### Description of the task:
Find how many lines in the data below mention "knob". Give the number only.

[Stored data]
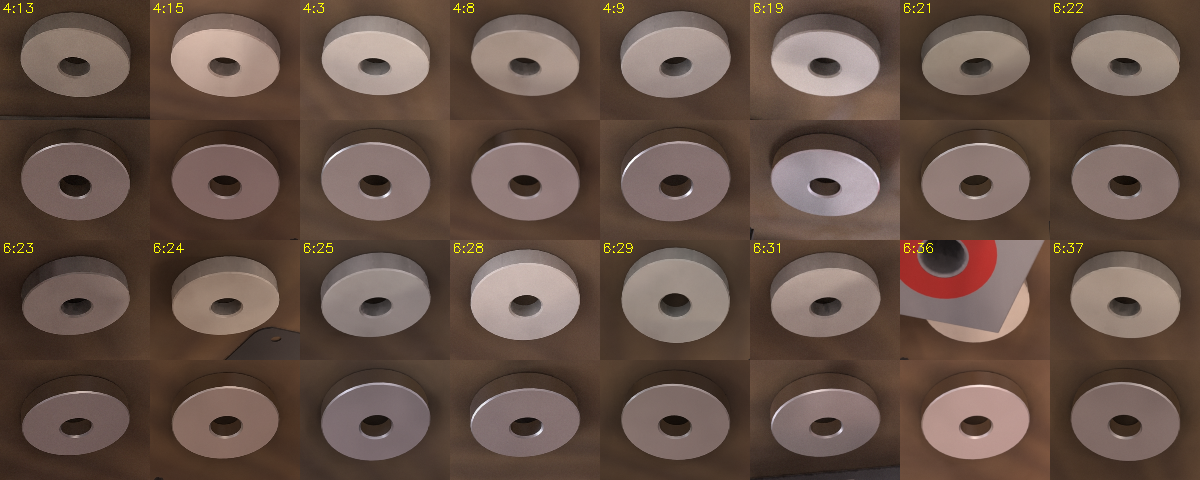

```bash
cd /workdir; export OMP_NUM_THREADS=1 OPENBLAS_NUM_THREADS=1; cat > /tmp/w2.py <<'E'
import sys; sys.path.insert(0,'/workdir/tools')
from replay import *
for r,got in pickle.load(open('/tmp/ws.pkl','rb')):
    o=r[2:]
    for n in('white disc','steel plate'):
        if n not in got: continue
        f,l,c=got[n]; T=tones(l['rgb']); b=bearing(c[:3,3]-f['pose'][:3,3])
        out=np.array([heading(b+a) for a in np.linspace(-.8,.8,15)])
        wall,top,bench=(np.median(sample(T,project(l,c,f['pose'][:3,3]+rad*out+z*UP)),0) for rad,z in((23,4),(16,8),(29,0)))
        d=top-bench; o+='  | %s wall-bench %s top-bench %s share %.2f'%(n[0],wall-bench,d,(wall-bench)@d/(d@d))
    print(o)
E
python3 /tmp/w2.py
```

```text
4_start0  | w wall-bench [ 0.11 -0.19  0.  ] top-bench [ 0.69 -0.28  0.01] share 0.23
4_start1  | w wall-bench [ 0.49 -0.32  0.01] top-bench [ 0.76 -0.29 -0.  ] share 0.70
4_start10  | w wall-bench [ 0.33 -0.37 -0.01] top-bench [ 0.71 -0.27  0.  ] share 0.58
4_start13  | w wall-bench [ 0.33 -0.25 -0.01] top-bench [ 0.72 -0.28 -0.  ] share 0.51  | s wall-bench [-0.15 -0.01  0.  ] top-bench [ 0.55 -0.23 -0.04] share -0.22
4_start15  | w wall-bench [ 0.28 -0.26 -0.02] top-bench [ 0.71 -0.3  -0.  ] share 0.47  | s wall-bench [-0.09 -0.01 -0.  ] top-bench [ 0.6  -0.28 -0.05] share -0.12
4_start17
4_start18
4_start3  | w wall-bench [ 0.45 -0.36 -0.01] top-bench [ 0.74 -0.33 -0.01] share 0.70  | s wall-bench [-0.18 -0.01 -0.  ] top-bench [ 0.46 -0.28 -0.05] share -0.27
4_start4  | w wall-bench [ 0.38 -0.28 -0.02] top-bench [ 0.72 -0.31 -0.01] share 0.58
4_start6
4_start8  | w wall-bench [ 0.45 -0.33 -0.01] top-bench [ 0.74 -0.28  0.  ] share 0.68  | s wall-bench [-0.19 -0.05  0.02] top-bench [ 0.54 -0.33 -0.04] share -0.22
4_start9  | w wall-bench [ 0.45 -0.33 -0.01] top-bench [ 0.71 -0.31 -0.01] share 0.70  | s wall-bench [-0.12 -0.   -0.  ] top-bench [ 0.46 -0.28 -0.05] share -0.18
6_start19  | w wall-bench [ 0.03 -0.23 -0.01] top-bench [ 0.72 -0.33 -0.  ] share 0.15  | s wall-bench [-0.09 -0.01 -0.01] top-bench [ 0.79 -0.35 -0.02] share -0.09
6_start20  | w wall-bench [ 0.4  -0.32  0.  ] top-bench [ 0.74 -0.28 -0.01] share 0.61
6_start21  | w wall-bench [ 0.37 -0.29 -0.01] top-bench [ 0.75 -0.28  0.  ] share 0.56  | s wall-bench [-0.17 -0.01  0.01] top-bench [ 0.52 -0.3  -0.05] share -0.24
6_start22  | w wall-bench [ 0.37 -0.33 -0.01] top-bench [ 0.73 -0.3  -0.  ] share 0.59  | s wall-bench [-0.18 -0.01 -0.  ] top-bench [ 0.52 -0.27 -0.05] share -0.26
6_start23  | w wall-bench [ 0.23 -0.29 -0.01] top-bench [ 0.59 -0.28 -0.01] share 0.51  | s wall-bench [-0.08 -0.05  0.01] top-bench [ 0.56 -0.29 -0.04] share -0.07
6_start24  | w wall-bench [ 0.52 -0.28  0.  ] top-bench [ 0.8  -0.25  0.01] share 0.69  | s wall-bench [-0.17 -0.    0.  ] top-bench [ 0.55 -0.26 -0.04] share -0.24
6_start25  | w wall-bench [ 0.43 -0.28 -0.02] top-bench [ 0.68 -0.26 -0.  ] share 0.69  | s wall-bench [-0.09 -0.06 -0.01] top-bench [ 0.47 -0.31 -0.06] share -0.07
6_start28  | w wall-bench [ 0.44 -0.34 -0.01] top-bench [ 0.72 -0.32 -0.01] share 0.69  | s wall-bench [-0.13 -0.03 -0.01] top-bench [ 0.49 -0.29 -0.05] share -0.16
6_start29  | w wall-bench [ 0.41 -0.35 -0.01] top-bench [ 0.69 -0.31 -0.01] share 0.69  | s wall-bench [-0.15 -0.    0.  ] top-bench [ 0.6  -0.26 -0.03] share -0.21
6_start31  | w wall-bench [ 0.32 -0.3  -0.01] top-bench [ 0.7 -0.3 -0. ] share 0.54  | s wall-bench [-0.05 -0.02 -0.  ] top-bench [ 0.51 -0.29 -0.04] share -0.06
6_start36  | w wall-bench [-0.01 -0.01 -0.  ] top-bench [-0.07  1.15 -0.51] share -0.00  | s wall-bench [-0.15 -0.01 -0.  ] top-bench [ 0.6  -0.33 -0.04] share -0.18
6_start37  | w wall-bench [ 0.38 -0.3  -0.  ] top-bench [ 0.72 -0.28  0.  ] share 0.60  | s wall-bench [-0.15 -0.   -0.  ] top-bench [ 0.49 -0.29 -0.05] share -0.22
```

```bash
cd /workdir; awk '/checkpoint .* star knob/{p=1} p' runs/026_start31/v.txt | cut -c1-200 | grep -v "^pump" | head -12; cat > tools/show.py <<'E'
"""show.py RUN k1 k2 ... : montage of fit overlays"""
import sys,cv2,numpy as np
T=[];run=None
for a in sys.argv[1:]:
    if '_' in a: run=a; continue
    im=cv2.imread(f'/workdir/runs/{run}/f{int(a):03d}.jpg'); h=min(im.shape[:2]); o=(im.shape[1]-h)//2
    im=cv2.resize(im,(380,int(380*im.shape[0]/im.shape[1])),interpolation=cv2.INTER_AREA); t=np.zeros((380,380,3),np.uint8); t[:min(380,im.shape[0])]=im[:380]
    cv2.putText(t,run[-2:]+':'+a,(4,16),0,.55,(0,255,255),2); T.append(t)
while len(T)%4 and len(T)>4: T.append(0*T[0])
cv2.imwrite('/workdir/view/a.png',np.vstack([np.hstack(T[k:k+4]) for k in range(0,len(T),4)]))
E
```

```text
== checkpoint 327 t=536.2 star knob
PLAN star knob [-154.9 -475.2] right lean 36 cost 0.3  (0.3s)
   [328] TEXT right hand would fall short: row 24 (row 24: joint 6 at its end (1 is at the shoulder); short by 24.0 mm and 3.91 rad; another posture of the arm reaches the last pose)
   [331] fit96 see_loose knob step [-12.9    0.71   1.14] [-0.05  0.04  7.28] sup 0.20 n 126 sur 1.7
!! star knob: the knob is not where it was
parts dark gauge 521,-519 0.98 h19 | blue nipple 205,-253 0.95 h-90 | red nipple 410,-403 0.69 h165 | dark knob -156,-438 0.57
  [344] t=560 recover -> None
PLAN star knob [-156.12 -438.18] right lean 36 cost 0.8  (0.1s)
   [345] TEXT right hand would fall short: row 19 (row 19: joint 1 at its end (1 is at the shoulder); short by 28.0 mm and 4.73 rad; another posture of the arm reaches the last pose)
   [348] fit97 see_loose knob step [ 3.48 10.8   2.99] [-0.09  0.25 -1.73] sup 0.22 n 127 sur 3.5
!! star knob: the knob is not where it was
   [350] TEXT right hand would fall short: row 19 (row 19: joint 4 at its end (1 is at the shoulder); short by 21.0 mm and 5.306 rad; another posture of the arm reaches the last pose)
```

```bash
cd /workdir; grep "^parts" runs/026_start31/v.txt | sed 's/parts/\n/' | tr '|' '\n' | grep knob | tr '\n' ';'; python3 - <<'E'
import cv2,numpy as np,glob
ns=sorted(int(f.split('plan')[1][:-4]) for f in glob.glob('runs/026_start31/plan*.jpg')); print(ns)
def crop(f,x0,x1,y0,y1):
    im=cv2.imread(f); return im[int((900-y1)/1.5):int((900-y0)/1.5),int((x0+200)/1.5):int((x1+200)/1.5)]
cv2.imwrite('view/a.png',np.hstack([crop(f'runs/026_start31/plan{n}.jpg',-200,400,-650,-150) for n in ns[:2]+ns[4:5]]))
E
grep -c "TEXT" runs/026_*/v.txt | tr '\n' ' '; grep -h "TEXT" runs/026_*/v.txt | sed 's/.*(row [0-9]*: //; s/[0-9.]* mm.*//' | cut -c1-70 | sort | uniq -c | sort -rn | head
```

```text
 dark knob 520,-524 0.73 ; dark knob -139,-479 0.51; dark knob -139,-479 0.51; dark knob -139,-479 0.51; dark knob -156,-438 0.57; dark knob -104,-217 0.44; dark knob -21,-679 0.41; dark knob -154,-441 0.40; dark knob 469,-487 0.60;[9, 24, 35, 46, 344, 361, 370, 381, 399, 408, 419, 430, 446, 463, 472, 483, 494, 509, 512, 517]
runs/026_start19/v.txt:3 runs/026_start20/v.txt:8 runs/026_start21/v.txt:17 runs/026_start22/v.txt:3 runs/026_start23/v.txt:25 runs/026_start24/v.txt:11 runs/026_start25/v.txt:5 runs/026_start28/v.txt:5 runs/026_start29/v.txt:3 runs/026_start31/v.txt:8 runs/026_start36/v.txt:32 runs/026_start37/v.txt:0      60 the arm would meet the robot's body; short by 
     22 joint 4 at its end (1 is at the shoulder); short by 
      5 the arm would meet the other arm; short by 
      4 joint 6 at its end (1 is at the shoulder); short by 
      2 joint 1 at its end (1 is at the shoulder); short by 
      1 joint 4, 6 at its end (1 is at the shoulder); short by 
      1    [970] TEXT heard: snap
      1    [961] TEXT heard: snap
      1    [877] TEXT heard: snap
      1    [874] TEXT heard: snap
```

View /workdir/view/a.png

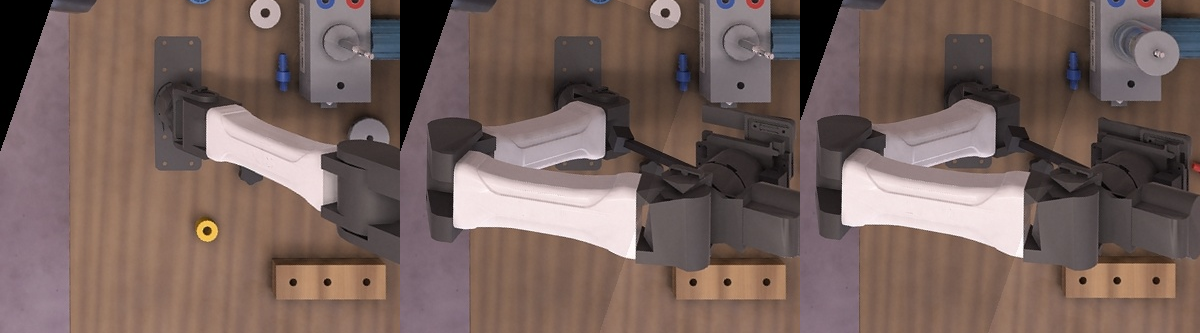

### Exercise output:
11